How to decode auto_flags

  0x1d54   1 = debug; d = FORMT + FORMF + MGMTC; 5 = METAC + LOGINC; 4 = SOAPC

97.5 Consent
------------

A frequent concern among the business people and lawyer types is
whether the architecture provides for consent by the user. Usually
this is related to (avoidance of) liability. If the system can be
said to have gathered the consent of the user, we are safe.

Unfortunately the standards do not mandate an uniform user interface,
thus there is no single specific way how the consent is gathered or
determined: it depends from business situation and application to
another. Fortunately the Liberty and SAML 2.0 architectures provide
plenty of ways and hooks to gather and convey the consent. Consider the
following:

1. When arriving to SP, user chooses IdP for SSO. This act
   of course manifests user's intent to perform SSO.

2. IdP can ask the user whether he wants to perform SSO to
   the SP (IdP can make this question even if user is already
   logged in to the IdP, though most demos omit the question
   in the already logged in case).

   At this point the IdP may also ask whether the user
   wants to create a federation so that the SP can track
   the user. Creating federation is consenting to be
   tracked by the SP.

   If the federation already exists, the IdP can still
   offer a choice: should the federation be used
   this time, i.e. does the user consent to be tracked
   this time specifically.

   If user does not consent to federation and use of
   federation this time, but still consents to SSO,
   the SSO will be made using a temporary name ID.

3. If user gives any Personally Identifying Information
   to the SP (beyond the federated pseudonym), then
   the SP may be able to "connect the dots" and
   correlate user's actions on the SP with his actions
   in some other systems (technically this is called
   collusion).

   In a very technical sense users should be aware
   of this risk or the implication and therefore by
   providing such information they are effectively
   consenting to be correlated across systems.

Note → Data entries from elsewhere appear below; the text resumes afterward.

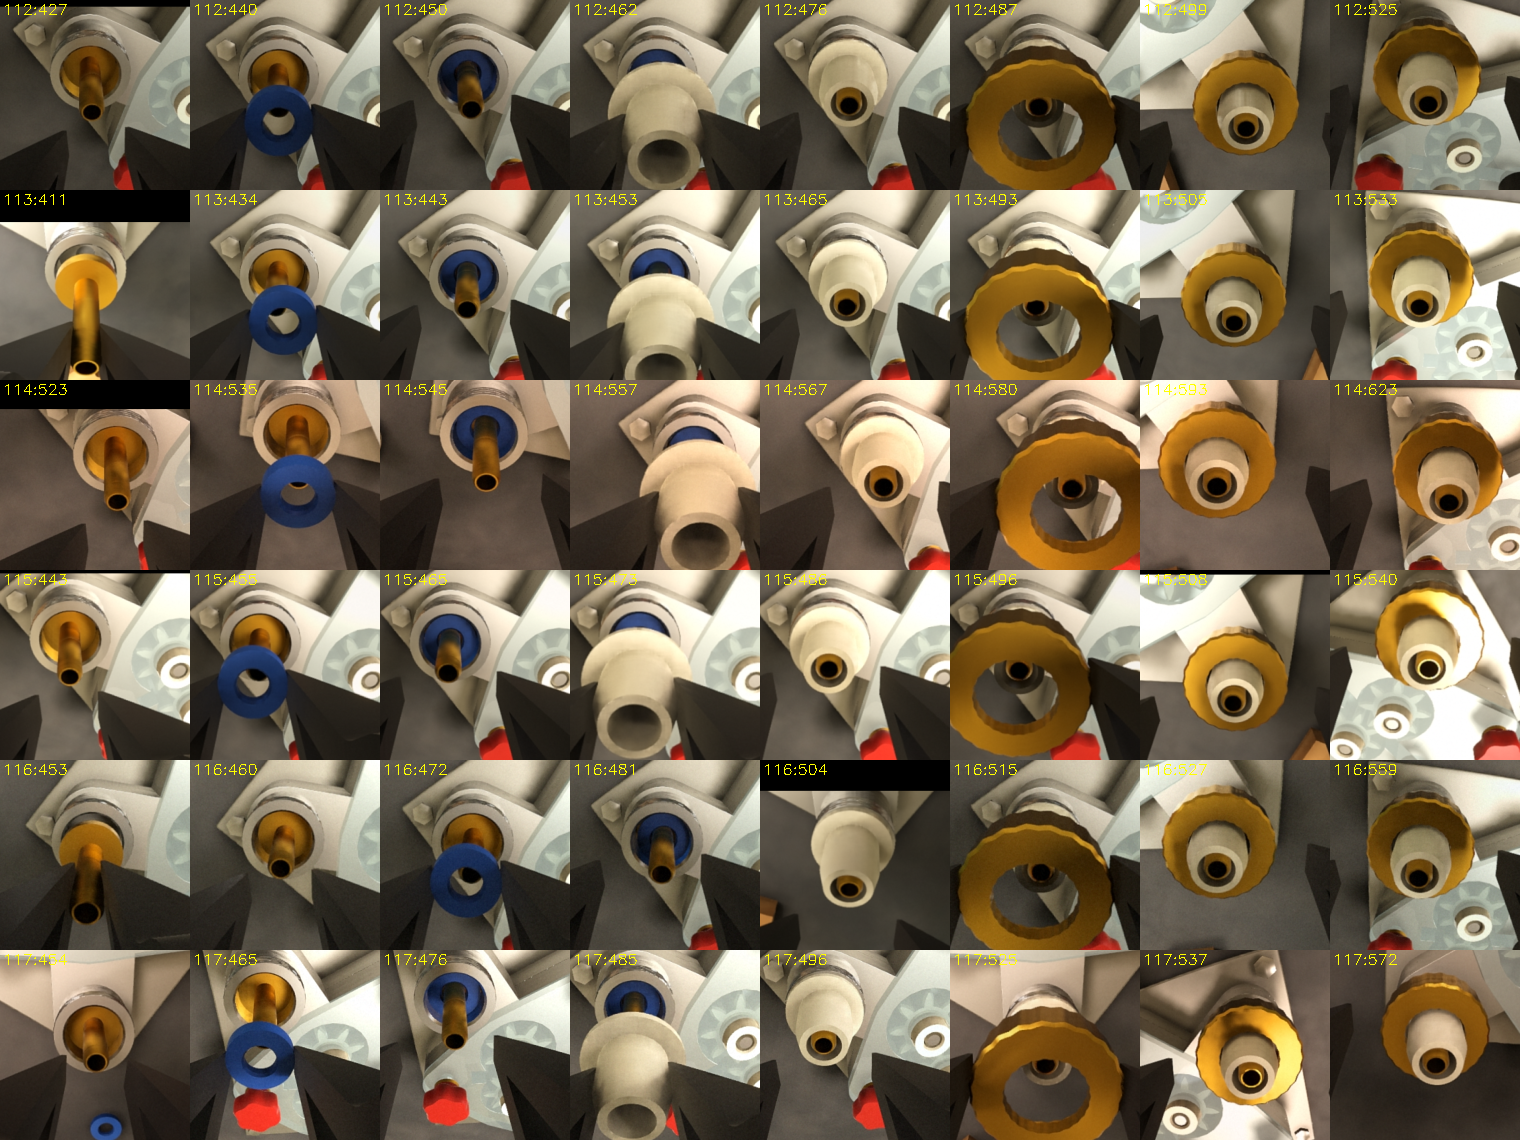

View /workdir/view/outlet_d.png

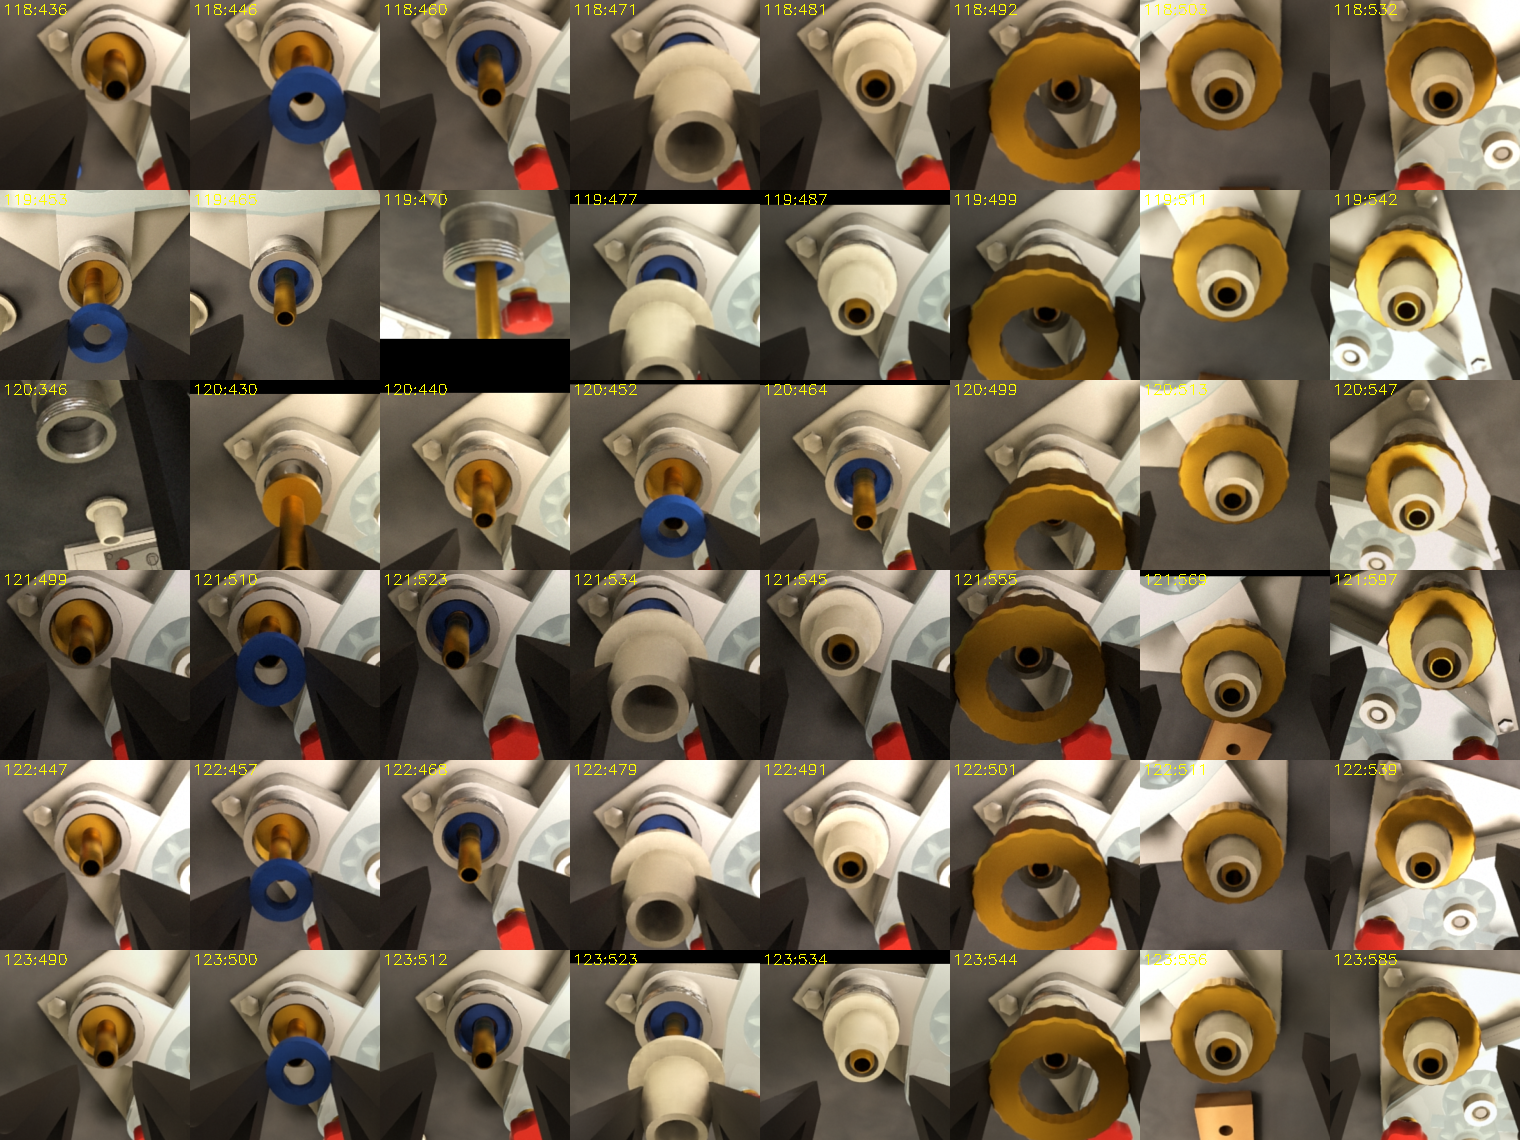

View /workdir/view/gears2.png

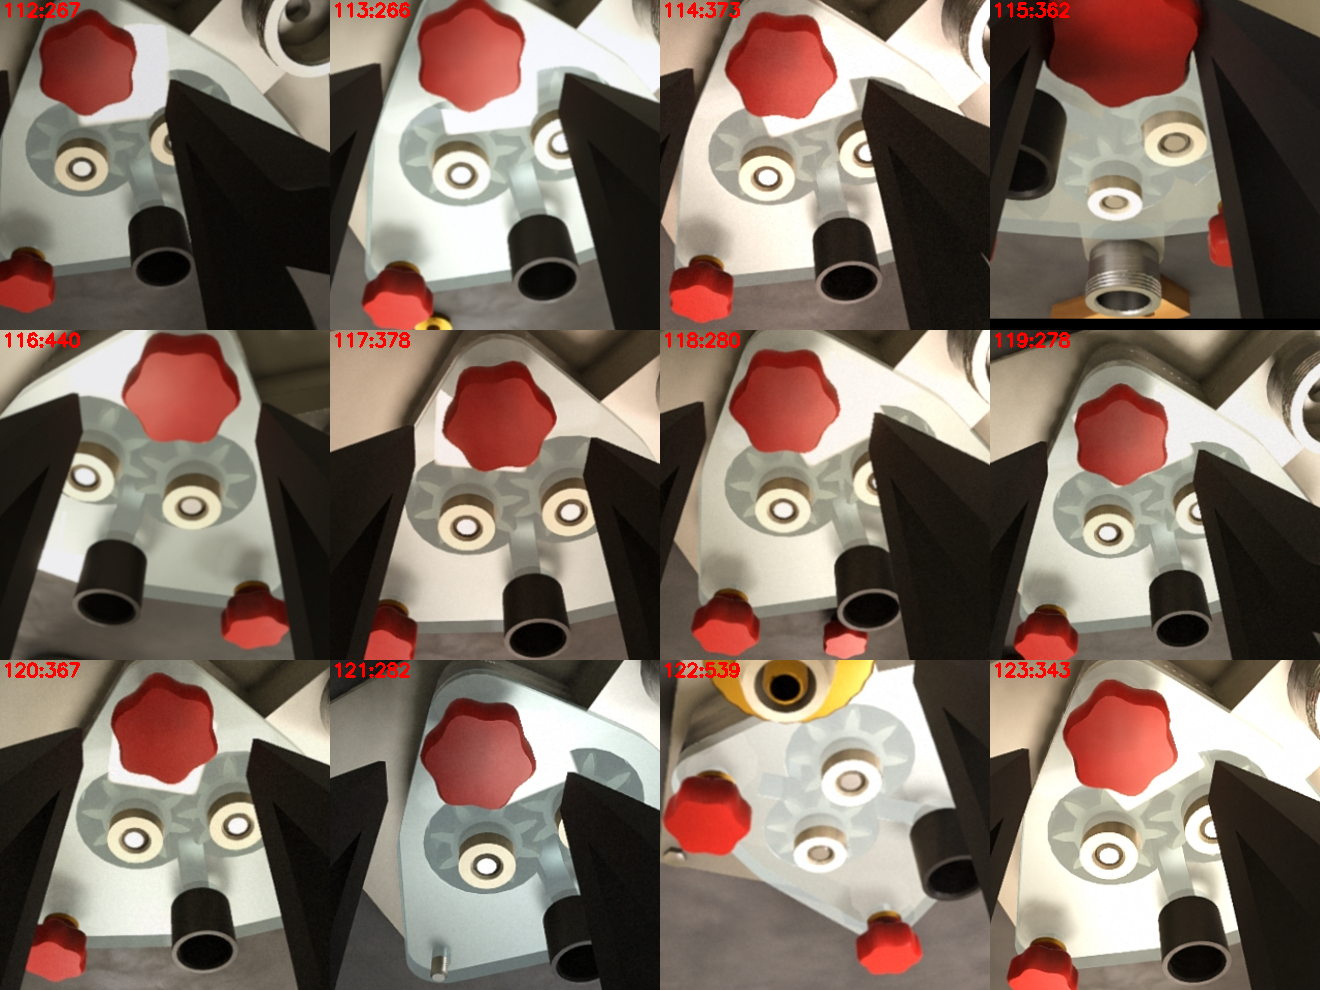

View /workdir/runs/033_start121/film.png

   However, lawyers would probably say that if
   the SP intends to correlate, it should state
   so to the user at the time the information is
   asked so that the user can make an informed decision.
   If, after being informed, the user still supplies
   the information, then user is clearly
   consenting to the information being used for
   the stated purpose, i.e. correlation.

4. When user starts to use an ID web service, the user is
   consenting to this service being visible to at least
   some parties (why use the service if you did not
   intend this).

   To make this consent explicit, the user interface
   of the ID Web Service can ask.

   Also, the Discovery Service can ask consent using
   the Liberty Interaction Service. It is quite
   appropriate for the DS to ask this consent
   because it allows the ACL to be set correctly
   right from the beginning, when the service is
   registered.

5. When the user later accesses an SP that needs to
   contact an ID Web Service, it could be
   construed that the user, by using the SP
   at all, is effectively consenting that the SP
   may access the ID Web Services of the user.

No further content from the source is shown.